Lorsque ces maladies se déclarent, la famille proche fait généralement preuve d’une coopération exemplaire. Une femme qui a perdu son père, une sœur et six autres membres de sa famille de la S.L.A. ou de démence parkinsonienne a fait l’éloge des siens en ces termes: “Tous ont eu la gentillesse d’apporter leur aide.” Et du mari de sa sœur malade, elle a dit avec reconnaissance: “Quel amour il a montré! Tous les jours, il l’installait dans un fauteuil roulant et allait la promener.”

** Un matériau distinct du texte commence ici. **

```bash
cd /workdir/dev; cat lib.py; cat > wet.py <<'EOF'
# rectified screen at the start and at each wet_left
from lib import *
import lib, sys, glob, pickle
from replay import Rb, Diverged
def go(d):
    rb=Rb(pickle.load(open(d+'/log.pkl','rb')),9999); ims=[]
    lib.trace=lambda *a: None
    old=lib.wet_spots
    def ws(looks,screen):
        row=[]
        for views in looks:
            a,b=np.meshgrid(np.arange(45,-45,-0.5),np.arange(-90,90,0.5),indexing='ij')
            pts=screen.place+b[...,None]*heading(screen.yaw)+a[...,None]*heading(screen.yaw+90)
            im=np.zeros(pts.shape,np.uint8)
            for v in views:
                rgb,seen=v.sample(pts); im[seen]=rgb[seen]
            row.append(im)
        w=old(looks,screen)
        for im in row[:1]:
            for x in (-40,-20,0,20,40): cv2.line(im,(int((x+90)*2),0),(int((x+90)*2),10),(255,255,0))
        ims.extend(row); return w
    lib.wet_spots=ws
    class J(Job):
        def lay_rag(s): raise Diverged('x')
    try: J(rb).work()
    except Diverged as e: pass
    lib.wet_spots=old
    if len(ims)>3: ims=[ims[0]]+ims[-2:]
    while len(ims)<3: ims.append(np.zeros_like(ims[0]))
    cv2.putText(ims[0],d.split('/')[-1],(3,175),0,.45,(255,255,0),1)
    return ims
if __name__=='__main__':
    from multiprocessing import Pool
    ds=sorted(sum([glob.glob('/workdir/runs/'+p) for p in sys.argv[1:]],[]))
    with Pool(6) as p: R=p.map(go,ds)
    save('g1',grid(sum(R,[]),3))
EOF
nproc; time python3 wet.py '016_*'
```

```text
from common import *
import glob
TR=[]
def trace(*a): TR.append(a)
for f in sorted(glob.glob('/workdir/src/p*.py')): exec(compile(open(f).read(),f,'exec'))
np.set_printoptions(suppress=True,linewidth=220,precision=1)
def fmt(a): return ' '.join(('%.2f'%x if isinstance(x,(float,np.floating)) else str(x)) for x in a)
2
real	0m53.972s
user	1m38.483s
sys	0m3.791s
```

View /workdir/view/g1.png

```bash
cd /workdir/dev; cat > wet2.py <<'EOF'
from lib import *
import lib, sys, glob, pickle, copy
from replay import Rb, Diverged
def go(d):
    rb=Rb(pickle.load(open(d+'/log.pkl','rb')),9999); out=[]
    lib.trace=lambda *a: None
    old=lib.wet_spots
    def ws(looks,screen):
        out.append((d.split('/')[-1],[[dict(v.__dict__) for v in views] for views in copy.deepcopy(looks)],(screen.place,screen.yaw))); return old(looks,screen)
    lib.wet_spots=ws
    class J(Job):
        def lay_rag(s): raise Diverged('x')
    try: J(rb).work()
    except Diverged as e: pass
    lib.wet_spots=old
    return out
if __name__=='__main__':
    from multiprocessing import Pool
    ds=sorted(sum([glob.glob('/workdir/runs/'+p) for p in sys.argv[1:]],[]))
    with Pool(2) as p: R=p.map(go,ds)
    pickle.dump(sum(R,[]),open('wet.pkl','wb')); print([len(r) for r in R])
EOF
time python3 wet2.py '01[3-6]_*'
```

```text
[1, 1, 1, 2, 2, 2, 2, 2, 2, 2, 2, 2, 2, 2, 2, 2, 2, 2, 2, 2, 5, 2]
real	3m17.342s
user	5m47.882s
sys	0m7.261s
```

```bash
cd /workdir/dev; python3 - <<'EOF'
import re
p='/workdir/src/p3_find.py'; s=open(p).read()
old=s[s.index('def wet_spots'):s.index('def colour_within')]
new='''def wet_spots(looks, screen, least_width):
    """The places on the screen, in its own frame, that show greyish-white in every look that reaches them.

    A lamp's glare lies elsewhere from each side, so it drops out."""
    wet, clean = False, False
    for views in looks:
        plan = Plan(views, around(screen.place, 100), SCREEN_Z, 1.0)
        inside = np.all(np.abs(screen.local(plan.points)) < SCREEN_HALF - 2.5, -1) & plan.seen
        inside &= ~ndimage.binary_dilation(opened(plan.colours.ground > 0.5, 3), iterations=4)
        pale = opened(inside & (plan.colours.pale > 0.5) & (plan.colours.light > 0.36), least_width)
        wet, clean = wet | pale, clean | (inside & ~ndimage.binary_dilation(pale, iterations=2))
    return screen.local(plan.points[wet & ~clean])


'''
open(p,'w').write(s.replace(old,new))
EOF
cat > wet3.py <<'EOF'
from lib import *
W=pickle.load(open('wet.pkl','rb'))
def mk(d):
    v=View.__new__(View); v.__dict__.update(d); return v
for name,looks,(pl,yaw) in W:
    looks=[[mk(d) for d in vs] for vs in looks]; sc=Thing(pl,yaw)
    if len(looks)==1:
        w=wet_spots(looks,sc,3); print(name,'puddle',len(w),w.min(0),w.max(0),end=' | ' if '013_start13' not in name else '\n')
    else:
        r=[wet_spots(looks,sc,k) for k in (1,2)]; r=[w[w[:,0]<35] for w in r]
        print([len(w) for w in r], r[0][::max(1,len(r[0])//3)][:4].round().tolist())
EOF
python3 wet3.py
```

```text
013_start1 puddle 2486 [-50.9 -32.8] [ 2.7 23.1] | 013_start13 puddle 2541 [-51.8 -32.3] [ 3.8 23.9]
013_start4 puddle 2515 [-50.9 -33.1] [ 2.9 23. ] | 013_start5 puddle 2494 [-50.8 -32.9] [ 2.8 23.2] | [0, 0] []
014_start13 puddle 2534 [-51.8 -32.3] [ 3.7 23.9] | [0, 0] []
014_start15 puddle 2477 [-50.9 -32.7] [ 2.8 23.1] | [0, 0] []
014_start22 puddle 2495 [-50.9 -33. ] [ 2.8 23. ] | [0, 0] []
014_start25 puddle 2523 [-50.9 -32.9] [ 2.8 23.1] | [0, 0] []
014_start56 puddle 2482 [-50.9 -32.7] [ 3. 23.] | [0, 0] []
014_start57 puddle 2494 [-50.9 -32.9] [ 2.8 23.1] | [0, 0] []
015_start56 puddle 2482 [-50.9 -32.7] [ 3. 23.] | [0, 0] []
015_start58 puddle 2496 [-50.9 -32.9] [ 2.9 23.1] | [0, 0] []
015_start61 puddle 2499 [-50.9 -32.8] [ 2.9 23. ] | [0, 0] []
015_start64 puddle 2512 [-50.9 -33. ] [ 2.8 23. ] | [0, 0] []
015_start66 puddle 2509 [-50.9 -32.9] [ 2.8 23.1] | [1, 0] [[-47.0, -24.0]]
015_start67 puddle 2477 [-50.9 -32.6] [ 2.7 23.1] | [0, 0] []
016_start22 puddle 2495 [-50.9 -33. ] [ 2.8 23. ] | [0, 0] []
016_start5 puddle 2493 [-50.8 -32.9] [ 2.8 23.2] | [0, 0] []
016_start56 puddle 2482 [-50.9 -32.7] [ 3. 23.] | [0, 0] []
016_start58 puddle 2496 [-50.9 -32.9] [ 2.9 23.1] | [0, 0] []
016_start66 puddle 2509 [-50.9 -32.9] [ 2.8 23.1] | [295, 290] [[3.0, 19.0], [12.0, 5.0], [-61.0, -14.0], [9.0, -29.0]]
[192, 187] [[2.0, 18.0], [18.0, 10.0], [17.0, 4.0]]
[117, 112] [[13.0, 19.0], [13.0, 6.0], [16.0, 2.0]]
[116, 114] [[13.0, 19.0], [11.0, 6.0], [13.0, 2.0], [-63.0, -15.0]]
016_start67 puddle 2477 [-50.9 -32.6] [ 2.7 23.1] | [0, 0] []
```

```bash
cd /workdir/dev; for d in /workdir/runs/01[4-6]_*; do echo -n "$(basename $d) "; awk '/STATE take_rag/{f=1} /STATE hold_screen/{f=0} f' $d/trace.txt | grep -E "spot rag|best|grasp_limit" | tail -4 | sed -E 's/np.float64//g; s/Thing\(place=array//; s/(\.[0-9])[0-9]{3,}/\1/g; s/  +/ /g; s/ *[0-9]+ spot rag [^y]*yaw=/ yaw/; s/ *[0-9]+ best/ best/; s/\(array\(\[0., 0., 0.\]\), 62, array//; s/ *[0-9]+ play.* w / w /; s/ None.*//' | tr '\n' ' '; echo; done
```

Une femme a choisi de rester célibataire pendant de nombreuses années pour soigner sa mère. La SLA avait déjà emporté trois membres de sa famille, et d’autres commençaient à manifester les symptômes. Une autre femme, paralysée de la tête aux pieds depuis 24 ans, avait trois filles, dont deux avaient quitté l’école pour s’occuper d’elle. Elles la tournaient d’un côté sur l’autre toutes les demi-heures, jour et nuit. Des familles qui avaient à leur charge des malades exigeant des soins constants ont estimé nécessaire de les placer dans des hôpitaux, où un personnel qualifié peut s’occuper d’eux correctement.
Voici quelques conseils recueillis auprès de familles qui ont été confrontées à la SLA et à la démence parkinsonienne: être bienveillant mais ferme; ne pas s’impatienter ni trop attendre du malade; avoir foi en Dieu; prier souvent; ménager aux membres de la famille qui passent le plus de temps avec le malade des périodes de tranquillité; organiser de temps en temps des sorties pour le patient et l’aider à assister aux réunions du village ou à d’autres rassemblements; ne pas ressentir de honte à avoir un malade dans la famille; encourager les enfants, les petits-enfants et les amis à rendre visite aux malades, qui se sentent souvent seuls.
Même si la médecine n’a pas encore levé le voile sur les mystères de ces maladies, la situation n’est pas sans espoir pour les victimes et leurs familles. La Bible montre en effet que, bientôt, dans le monde nouveau établi par Dieu, la maladie, la douleur et la mort seront éliminées à jamais; elles seront remplacées par la perfection mentale et physique, avec la vie éternelle en perspective. En outre, nos chers disparus seront ramenés à la vie sur terre. Alors, si l’un de vos proches est touché par la maladie, lisez-lui la Parole de Dieu, la Bible, afin qu’il apprenne l’avenir merveilleux qui est placé devant lui. — Psaume 37:11, 29; Ésaïe 33:24; 35:5-7; Actes 24:15; Révélation 21:3-5.
[Note]
Aux États-Unis, cette affection est connue sous la dénomination de maladie de Lou Gehrig, du nom d’un célèbre joueur de base-ball des New York Yankees mort de cette maladie en 1941.